Fig. 6: Phase noise spectra of the microwaves.
figure 6

ad Phase noise spectra of the microwaves with the lowest frequency. eh Phase noise spectra of the microwaves with the fourth lowest frequency. The figure corresponds to the results obtained via photodetection of Combs 1 to 4 displayed in Fig. 2. The simulation results (redline) are obtained from the simulation of Eq. (1). The blue lines correspond to pattern drift noise [the computation of Eq. (81)] while the green lines correspond to pattern deformation noise [the computation of Eq. (86)]. The numerical simulations show that, as in the case of optical noise, pattern drift noise dominates the spectra for low offset frequencies, while pattern deformation noise dominates the spectra for high offset frequencies.

Finally, we note that there is a point around or below the half-linewidth of the resonator κ where the transition between the drift and deformation spectra occurs. This transition should be set at the frequency at which the spectral lines predicted by the two models intersect. From our simulation, we find that this transition frequency is ~1 MHz for roll patterns, while for bright and dark solitons, the transition frequency can be much lower, down to the 10 kHz frequency range.


In this communication, we have investigated the phase noise of microwaves generated with Kerr optical frequency combs driven by additive Gaussian noise. We have used a theoretical approach based on stochastic coupled mode equations to determine phase noise spectra in the optical and microwave domains. Our analysis has shown that there are two dominant contributions to the phase noise spectra. The first one is pattern drift, which corresponds to the slow Brownian motion of the patterns in the azimuthal direction and it is dominant at low offset frequencies. The second contribution is pattern deformation, associated with the fast stochastic changes in the shape of the intracavity patterns. The transition between both contributions occurs around or below the resonance linewidth frequency.

Our emphasis here has been on whispering-gallery mode resonators with high quality factors. However, a similar analysis will apply to any resonator whose dynamics is governed by the coupled mode equations or the Lugiato-Lefever equation and in which the noise bandwidth can be considered white over the linewidth of the resonator modes. Relatively little work has been done on non-white noise sources in systems that are governed by the nonlinear Schrödinger equation at the lowest order, including systems that are governed by the coupled mode equations or the Lugiato-Lefever equation. Non-white noise sources are important in microresonators, and this subject is an important topic for future research. Future work will also address the effects of photodetector noise, optical multiplicative noise, and be on mapping the phenomenological noise amplitudes to known intracavity fluctuations, such as thermal expansion or thermorefractive noise.

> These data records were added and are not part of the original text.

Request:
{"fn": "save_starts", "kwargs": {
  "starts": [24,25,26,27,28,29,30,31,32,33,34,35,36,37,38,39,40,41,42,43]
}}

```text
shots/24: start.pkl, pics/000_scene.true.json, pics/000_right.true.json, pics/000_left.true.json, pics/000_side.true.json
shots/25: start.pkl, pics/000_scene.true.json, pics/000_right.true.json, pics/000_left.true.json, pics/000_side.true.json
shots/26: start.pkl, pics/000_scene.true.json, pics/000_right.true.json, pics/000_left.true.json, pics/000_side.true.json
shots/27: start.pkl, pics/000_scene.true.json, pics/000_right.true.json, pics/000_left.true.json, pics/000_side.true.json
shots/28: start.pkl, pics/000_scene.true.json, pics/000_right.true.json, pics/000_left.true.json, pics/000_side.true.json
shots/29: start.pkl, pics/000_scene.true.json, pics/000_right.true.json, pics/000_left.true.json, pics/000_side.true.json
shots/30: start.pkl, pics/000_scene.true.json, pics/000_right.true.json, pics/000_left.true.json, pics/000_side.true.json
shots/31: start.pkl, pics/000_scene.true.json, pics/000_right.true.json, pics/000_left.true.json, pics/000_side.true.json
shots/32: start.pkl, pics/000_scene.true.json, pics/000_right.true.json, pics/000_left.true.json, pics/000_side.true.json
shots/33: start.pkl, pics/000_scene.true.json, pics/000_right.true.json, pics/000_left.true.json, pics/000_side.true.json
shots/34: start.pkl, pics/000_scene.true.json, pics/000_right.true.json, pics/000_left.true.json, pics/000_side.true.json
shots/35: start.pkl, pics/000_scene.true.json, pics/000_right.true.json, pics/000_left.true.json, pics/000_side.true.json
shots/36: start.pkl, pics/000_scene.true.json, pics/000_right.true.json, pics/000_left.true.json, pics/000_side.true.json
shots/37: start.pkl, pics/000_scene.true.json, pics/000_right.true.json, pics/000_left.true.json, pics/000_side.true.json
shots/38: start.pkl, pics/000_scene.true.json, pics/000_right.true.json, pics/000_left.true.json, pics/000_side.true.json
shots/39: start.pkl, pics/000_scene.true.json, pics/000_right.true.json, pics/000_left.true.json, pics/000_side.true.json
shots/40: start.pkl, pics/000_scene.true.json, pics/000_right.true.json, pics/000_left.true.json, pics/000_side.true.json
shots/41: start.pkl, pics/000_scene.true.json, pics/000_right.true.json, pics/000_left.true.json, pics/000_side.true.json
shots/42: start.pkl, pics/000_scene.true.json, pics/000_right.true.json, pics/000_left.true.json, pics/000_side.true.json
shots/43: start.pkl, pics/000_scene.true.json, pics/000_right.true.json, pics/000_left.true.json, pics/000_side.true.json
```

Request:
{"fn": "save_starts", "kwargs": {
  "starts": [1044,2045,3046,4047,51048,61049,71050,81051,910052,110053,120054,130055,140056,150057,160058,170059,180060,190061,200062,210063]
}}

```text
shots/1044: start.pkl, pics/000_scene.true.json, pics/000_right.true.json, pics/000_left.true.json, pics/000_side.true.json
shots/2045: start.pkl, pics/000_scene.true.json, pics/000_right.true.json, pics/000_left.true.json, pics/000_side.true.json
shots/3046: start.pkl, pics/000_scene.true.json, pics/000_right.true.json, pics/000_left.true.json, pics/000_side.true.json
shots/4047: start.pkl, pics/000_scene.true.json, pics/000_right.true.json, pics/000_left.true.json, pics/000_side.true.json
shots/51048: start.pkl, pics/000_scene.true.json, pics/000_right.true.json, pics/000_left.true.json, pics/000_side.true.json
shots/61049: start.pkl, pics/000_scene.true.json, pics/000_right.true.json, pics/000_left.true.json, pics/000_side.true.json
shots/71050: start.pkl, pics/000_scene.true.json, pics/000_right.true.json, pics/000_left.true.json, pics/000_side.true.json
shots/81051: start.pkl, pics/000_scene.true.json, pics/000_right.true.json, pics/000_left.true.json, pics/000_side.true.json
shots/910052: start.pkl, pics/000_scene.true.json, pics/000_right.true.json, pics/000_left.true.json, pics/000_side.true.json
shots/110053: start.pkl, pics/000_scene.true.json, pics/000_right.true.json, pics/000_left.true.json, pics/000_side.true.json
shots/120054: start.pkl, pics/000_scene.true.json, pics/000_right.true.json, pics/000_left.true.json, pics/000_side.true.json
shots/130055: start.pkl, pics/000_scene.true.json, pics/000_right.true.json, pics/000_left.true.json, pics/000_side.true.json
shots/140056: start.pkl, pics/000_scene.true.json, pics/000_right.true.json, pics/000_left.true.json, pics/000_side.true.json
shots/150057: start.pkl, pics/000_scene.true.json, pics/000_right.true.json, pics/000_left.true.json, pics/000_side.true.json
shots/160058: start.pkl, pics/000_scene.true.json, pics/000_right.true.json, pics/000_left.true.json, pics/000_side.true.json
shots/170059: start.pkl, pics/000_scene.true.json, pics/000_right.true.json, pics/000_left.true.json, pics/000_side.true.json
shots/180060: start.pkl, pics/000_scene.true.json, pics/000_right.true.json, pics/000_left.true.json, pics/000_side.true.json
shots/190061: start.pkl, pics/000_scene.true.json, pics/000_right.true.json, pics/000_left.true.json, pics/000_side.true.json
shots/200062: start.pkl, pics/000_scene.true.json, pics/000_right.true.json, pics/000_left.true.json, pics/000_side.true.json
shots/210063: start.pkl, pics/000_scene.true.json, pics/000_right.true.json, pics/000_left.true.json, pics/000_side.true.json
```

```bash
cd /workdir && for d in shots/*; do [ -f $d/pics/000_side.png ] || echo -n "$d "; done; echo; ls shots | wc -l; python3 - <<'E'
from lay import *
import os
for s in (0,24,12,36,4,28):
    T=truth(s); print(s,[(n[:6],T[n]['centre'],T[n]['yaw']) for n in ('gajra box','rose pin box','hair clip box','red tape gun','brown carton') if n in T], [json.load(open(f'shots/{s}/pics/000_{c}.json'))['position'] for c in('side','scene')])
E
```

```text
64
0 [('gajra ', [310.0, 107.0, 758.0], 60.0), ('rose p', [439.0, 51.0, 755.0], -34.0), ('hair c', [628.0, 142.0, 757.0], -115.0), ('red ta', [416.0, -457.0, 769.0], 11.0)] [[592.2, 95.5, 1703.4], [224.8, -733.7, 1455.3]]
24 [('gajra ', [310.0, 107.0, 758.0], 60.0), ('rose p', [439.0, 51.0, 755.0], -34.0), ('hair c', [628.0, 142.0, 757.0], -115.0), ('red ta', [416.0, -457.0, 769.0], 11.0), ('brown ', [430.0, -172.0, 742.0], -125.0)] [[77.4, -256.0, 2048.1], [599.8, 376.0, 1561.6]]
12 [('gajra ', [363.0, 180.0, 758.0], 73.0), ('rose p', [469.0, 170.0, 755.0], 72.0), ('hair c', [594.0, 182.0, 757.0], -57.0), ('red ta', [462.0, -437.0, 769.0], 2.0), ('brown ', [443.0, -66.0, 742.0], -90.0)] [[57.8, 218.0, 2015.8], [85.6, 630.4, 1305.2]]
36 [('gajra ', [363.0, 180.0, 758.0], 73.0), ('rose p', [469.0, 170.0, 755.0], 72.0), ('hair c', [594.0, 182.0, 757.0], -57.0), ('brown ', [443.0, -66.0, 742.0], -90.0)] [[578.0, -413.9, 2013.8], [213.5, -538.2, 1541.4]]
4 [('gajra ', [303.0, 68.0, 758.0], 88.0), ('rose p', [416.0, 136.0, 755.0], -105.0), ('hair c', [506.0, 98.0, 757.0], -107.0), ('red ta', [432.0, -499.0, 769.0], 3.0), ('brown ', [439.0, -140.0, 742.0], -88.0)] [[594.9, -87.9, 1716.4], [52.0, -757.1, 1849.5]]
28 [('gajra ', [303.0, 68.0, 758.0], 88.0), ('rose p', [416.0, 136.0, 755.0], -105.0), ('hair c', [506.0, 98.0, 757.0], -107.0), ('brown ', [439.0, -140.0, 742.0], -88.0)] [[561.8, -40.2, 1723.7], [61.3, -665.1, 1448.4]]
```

Numerical simulations are performed by integrating the stochastic coupled-mode equations in Eq. (1) using the fourth-order Runge-Kutta method in MATLAB. The numerical calculations of the nonlinear terms are optimized by the fast Fourier transform algorithm shown in ref. 35. We first compute the stationary solution without noise, and then add Gaussian white noise terms to the simulation of the dynamics. The global phase deviation ϑ(t) is tracked in the calculation by numerical integration of Eq. (68), while the phase noise is derived by calculating the difference between the phase of the output signal and the phase of the initial stationary solution. The phase noise spectra are simulated with a Hanning window \({{{{{{\rm{H}}}}}}}_{{{{{{\rm{w}}}}}}}(t)=\sqrt{8/3}{\sin }^{2}\left(\pi t/T\right)\), where T is the temporal width of the window28.